Java vs Python: Close Comparison
All in all, both Java and Python can fill in what you’ll need to build AI.
Both languages can support NLP solutions and neural networks, which are crucial when building AI.
Java conducts type checks during compilation, while Python does it during run times which lengthens the overall execution time. This happens because Java is statistically typed and compiled, while Python is dynamically typed and interpreted while determining the variable type of data. The overall process makes building AI with Java faster than Python.
Java also requires you to indicate methods and classes.

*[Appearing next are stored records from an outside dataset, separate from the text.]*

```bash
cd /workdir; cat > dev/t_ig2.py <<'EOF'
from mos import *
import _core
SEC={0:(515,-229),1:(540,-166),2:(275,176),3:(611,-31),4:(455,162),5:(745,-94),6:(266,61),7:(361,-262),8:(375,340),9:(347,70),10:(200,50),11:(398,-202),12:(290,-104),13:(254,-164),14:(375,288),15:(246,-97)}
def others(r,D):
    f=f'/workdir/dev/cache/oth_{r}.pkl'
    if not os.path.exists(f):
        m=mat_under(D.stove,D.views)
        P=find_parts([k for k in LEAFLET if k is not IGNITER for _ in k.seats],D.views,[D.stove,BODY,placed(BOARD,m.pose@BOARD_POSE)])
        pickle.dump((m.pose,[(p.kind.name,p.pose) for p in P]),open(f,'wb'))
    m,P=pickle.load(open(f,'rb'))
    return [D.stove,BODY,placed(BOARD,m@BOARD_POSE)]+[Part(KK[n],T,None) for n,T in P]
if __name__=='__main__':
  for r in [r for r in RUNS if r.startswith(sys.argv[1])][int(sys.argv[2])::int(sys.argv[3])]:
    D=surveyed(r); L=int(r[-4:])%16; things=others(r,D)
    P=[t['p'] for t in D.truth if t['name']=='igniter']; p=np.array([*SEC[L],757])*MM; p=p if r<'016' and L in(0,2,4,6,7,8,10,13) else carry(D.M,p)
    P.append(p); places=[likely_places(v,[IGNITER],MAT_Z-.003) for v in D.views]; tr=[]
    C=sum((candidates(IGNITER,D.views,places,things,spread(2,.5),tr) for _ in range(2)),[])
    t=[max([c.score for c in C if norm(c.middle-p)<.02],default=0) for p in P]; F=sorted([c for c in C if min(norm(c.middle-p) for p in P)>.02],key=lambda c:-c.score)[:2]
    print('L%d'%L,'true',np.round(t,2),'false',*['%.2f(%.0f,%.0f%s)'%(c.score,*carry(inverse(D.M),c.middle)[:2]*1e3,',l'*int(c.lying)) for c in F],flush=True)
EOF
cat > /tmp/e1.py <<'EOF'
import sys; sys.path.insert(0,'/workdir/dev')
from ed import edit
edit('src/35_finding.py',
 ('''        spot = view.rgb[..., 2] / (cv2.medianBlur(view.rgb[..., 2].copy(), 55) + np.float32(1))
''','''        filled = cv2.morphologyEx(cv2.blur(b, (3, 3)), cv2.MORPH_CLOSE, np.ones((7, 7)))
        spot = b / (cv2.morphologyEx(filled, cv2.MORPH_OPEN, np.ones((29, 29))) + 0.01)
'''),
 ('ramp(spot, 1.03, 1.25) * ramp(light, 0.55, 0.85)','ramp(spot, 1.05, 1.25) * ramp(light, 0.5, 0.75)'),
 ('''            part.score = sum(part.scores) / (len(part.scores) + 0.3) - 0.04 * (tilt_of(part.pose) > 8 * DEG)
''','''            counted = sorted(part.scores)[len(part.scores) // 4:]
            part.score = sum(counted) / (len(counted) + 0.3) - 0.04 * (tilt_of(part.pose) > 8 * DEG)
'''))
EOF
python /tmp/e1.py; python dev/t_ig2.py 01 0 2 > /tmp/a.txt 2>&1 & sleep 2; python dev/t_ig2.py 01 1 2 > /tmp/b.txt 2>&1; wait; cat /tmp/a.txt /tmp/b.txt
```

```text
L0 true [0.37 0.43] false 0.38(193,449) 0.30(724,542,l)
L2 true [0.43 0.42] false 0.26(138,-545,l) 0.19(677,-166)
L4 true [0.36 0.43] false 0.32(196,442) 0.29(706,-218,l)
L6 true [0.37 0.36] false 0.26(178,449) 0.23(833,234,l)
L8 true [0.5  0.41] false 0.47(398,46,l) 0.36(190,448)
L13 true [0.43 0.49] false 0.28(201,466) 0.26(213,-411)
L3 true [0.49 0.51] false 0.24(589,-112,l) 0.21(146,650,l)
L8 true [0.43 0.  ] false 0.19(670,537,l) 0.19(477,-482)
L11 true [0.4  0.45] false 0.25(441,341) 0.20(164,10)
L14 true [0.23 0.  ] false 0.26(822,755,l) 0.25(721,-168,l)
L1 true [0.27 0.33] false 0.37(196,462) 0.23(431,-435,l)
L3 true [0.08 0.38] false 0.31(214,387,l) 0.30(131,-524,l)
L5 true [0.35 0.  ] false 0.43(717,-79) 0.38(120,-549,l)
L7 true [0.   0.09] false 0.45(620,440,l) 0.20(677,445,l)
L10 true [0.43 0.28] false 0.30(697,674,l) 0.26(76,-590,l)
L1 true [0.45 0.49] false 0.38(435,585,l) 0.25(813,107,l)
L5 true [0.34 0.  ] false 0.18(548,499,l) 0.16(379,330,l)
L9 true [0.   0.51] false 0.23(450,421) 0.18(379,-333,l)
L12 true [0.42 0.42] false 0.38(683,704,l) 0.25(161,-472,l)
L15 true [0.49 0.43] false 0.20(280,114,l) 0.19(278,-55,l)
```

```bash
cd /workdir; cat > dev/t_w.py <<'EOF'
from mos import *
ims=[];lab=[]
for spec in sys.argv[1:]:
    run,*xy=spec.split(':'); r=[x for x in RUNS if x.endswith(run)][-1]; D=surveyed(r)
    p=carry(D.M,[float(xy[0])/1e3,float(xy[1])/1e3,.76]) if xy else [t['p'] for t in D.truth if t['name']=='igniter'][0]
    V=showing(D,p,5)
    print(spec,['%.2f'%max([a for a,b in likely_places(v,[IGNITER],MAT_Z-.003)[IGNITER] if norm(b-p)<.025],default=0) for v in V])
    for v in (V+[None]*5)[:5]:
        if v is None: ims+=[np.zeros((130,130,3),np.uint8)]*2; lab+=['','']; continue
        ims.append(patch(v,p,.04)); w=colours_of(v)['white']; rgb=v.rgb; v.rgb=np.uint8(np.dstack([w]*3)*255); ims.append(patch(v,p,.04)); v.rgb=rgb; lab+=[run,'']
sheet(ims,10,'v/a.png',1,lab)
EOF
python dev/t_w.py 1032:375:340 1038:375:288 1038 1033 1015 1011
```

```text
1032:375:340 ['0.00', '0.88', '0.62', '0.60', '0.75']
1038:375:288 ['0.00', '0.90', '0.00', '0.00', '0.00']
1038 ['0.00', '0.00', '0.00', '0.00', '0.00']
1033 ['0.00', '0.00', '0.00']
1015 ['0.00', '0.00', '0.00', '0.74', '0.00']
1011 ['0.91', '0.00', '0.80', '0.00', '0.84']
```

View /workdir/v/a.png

In comparison, Python allows you to write the code directly, which lessens the codes compared to Java.
You’re also required to declare variables and put semicolons at the end of statements with Java, This isn’t necessary with Python, making coding faster.
However, you need to put indentations on Python to mark where a code block belongs; otherwise, you’ll get errors. This step isn’t necessary with Java.
Python is significantly more straightforward to learn than Java, which takes a higher learning curve. Don’t get us wrong; Java is still one of the easier programming languages to learn.
Which is better for building AI?
Both Java and Python do an excellent job of building AI. What you choose ultimately depends on your needs, skills, and preference.
Since Java and Python have different strengths and weaknesses in their kits, it is essential to know which language should be applied to which operation.